The statement of the soundness theorem in both propositional and predicate logic is as follows:
$\Sigma \vdash \alpha \rightarrow \Sigma \vDash \alpha$ for $\Sigma \subseteq W, \alpha \in W$ where $W$ is the set of well formed formulas of our language, and suppose that our axiom system is $T$, the set of all tautologies. I want to prove the theorem, and it seems the most common tactic (and has been suggested to me) is to use induction on the length of $\alpha.$ Since $\Sigma \vdash \alpha$, there must have been some deduction sequence $(\alpha_1,\alpha_2,\alpha_3,....\alpha_n=\alpha)$ for $\alpha_i \in \Sigma$. Then, each $\alpha_i$ has arisen from one of the following:
- $\alpha_i$ was part of the hypotheses,
- $\alpha_i$ is a tautology
- $\alpha_i$ followed from an earlier $\alpha_j$ by the way of modus ponens.

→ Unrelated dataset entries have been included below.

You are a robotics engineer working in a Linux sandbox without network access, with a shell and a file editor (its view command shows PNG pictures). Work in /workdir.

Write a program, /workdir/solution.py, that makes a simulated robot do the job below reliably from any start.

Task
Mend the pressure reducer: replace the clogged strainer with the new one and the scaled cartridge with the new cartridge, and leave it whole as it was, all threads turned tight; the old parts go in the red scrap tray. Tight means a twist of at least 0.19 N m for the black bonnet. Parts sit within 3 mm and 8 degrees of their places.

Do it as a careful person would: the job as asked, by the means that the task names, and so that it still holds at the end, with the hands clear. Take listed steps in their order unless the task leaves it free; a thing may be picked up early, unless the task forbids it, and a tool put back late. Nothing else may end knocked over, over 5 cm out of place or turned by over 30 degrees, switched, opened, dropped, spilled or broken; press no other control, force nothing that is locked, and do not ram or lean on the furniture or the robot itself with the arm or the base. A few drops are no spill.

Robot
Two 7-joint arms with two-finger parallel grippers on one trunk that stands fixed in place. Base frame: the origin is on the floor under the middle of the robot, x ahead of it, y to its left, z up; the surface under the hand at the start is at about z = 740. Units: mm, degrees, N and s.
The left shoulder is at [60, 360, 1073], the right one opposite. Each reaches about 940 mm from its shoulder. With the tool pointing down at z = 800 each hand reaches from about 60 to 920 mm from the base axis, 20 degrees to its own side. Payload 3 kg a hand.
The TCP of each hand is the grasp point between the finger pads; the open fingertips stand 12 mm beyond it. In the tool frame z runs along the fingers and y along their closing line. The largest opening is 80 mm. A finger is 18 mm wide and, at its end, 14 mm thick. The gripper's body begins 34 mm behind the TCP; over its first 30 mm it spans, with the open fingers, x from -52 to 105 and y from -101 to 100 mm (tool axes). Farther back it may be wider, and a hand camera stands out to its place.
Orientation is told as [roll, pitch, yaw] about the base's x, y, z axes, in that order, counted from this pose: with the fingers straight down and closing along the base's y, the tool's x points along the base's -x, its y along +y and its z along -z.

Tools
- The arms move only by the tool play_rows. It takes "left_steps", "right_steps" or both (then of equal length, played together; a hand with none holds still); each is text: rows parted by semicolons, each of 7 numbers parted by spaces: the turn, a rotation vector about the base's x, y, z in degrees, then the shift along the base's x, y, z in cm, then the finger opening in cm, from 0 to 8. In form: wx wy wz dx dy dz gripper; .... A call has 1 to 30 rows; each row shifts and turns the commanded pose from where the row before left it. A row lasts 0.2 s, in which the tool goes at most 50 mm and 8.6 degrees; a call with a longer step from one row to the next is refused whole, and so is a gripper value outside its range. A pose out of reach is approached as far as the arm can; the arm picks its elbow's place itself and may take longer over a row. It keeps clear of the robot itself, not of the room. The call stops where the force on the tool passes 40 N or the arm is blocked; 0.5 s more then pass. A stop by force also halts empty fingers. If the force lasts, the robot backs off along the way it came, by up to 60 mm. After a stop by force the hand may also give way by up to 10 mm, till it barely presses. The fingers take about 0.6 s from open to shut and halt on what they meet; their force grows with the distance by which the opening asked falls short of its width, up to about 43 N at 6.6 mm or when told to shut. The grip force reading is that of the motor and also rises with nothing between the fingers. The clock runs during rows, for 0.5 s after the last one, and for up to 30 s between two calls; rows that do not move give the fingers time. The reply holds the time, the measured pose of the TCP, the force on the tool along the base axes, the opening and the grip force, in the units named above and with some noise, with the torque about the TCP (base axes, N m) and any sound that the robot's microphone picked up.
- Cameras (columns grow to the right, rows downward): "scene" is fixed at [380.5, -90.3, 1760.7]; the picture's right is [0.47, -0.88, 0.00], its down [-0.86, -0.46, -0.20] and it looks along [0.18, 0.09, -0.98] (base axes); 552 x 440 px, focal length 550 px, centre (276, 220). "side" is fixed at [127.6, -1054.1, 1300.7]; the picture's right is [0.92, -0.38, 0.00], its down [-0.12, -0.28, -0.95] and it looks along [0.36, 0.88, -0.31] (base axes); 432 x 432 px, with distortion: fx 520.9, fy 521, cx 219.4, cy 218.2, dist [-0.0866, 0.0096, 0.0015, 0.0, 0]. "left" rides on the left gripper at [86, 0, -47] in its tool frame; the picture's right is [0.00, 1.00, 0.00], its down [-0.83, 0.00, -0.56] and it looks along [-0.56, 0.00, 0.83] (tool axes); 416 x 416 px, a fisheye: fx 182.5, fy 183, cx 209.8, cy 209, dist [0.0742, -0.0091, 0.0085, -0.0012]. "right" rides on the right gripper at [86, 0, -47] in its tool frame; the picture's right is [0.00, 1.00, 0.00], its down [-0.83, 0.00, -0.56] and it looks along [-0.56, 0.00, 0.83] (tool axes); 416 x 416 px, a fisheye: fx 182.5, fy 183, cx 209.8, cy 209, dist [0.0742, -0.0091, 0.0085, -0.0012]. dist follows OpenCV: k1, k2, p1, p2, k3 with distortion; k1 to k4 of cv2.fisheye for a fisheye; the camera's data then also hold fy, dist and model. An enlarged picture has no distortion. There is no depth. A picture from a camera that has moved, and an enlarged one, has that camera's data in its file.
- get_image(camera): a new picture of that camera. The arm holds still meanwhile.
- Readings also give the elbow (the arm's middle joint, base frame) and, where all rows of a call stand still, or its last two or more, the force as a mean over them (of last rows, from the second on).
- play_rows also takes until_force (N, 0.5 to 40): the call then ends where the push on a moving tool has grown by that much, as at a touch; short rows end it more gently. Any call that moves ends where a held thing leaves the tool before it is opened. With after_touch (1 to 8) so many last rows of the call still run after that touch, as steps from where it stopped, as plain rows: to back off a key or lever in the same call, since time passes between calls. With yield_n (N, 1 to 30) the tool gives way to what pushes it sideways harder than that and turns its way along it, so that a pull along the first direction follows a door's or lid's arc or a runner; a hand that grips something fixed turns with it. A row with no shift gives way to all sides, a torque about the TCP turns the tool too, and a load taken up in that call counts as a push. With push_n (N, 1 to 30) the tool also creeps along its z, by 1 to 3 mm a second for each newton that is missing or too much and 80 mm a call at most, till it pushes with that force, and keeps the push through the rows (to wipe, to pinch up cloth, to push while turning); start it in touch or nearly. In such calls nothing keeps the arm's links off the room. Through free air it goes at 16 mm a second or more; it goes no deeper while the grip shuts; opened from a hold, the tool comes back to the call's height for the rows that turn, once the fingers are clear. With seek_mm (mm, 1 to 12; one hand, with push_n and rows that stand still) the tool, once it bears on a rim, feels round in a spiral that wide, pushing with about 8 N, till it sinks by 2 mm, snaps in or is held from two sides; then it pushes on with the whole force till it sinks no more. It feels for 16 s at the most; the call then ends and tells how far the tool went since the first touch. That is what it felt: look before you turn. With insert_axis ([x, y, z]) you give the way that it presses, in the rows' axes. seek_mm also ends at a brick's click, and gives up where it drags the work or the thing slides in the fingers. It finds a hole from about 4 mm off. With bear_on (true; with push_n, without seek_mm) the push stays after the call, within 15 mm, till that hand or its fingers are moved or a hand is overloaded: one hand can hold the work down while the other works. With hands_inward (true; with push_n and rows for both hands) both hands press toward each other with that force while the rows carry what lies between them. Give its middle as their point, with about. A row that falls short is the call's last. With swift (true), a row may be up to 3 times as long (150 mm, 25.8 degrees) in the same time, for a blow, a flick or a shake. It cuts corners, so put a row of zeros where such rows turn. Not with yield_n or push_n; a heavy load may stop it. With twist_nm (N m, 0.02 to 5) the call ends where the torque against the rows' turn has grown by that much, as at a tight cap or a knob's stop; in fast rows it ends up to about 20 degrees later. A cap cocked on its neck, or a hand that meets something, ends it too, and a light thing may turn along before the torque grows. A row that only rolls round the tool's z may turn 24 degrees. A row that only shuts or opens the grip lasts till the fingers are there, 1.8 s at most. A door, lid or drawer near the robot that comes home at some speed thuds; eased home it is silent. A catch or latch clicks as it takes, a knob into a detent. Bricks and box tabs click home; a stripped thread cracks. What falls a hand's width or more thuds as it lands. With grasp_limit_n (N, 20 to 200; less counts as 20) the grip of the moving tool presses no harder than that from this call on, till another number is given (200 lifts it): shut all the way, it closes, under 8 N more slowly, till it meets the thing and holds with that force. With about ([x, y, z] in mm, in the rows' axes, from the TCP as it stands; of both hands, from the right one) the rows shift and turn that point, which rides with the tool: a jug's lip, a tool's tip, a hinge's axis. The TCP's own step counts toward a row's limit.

If $\alpha$ falls into one of the first 2 categories we are finished. Then through the process of elimination we want to use induction should $\alpha$ occur as the result of modus ponens. How exactly is this accomplished? It seems that there are many ways for $\alpha_i$ to follow as a result of modus ponens - perhaps it is the result of $\alpha_j \rightarrow \alpha_i$, or perhaps $\alpha_j \iff \alpha_i$ or maybe even $(\alpha_k \rightarrow \alpha_j) \rightarrow \alpha_i$. How many cases are there?